La negación por algunos de esa fórmula inclusiva para “unirnos para ganar, ganar para gobernar y gobernar para unir” que ofreció Pablo Casado, bajo la premisa de romper esa fragmentación de infaustas consecuencias electorales, tendrá sus consecuencias, sin duda. Un algoritmo eficaz que permitía romper la estrategia electoral del PSOE. Una fórmula que planteaba un proyecto sólido y que ahora solo tiene en Pablo Casado la verdadera alternativa al desgobierno sanchista. Una alternativa real para un cambio necesario, porque es imposible volver a confiar en aquel que no ha sido capaz de formar gobierno, jugando con el destino de todos los españoles.

La deriva sanchista nos dirige hacia otra recesión, minimizando las alertas de una economía que necesita estabilidad y certidumbres. No solo el Banco de España ha dejado de avalar las previsiones del gobierno, es que el enfriamiento económico es ya un clamor, con caídas del empleo y de la confianza del consumidor. La producción industrial sigue bajando al igual que la inversión internacional, la fabricación de vehículos, etc…. Y a todo ello se suma la perturbación territorial en Cataluña y una pérdida preocupante de nuestro prestigio internacional.

España crea un 25% menos de empleo que el pasado año. El peor dato en septiembre desde 2013. Los contratos indefinidos han caído un 5’3%. Antes de llegar Sánchez al gobierno, el doble dígito marcaba su crecimiento. 22.694 menores de 25 años han perdido su empleo en el último mes. Nuestro mercado laboral se debilita, generando más precariedad laboral por mucho que nos vendan la subida del SMI, donde el sector agrario y empleados del hogar ya registran datos de afiliación acumulada negativos. Los primeros que salen del mercado laboral son precisamente aquellos a los que se debía proteger.

Una situación preocupante que paradójicamente Sánchez llama “crecimiento robusto”, haciendo buenas aquellas previsiones de su mentor Zapatero con sus “Brotes Verdes”, que ha llevado a la asfixia económica de las CCAA y Ayuntamientos, bloqueando las transferencias pertinentes. Aumentan los retrasos en el pago a proveedores (autónomos y pymes), los ERE se disparan un 42%, el PIB presenta el menor crecimiento en cinco años, los Ayuntamientos vuelven al déficit por primera vez en ocho años. Incumplimos el déficit y la deuda se dispara.
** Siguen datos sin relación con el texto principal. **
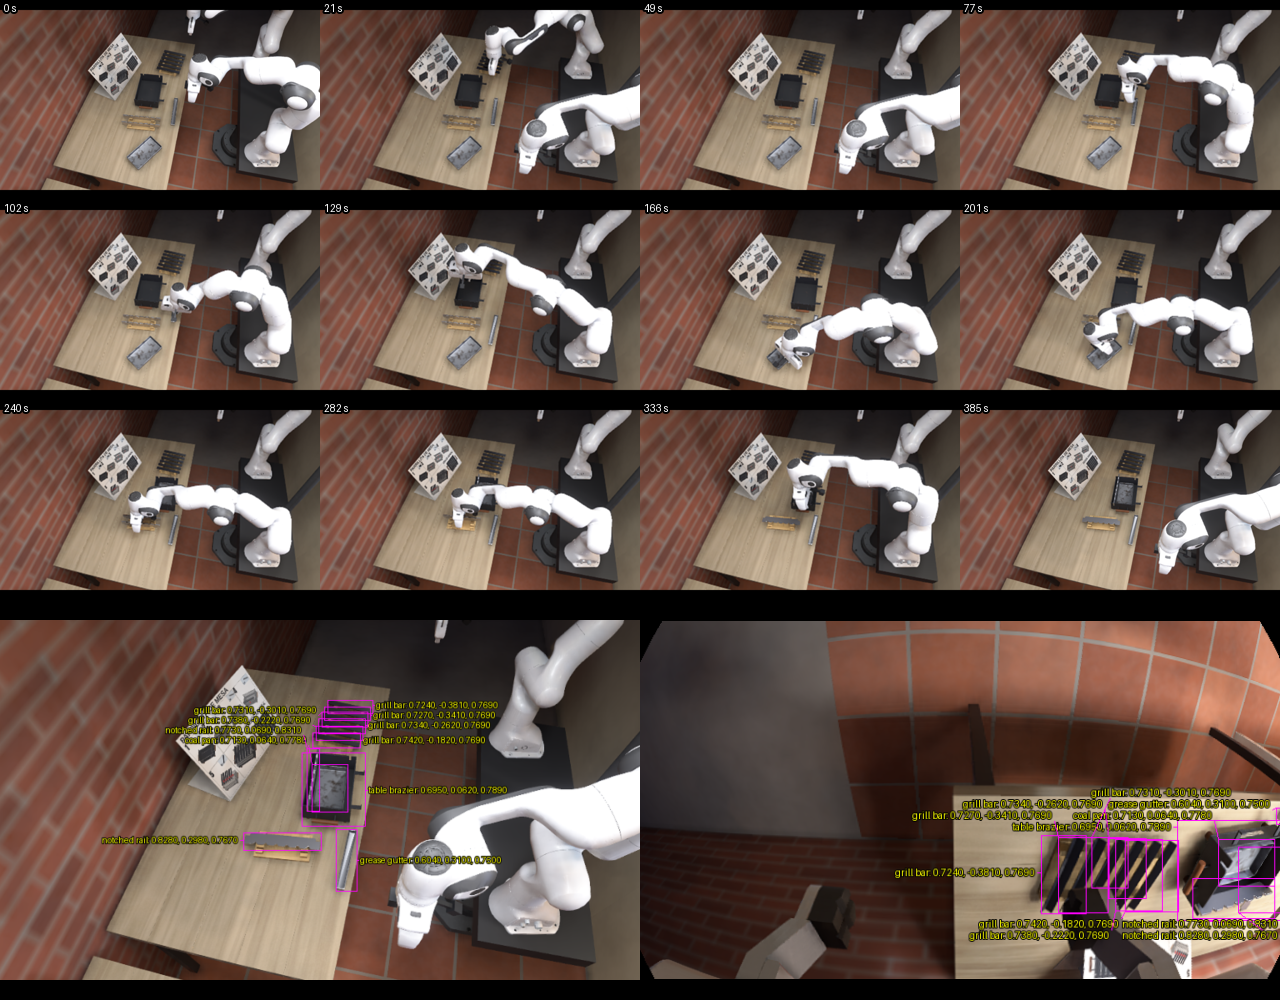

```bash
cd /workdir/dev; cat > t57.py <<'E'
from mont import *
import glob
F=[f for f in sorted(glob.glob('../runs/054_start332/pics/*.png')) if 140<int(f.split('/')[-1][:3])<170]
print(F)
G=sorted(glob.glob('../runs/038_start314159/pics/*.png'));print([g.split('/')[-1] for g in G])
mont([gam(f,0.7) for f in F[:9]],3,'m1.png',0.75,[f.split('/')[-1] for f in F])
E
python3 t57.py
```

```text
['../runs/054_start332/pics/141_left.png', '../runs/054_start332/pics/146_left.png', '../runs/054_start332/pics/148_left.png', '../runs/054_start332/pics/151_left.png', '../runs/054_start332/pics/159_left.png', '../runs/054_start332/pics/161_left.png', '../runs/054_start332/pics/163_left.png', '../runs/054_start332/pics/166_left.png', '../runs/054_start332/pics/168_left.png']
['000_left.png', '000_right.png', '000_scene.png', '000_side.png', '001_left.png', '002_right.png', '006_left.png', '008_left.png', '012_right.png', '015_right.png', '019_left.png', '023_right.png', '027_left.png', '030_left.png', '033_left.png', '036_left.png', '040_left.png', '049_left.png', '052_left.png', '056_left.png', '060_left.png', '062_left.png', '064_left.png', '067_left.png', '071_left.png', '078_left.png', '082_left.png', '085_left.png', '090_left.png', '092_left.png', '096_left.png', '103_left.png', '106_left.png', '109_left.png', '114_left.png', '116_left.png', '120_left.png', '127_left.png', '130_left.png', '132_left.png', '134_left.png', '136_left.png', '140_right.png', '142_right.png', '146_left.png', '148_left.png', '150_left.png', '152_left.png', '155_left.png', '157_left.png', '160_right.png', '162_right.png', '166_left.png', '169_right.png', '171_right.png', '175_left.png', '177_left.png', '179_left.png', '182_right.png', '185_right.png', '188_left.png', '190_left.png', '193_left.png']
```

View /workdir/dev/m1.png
Datos y más datos que avalan el deterioro de una situación ya advertida y denunciada donde el tiempo nos vuelve a dar la razón. Porque cada vez que ha gobernado el partido Popular le ha ido bien a España y a los españoles. Somos predecibles, aplicamos políticas serias, gestión eficaz, experiencia de gobierno y capacidad de diálogo frente a la inestabilidad y el bloqueo sanchista. Es posible el cambio, el Partido Popular es la alternativa con un proyecto para sumar.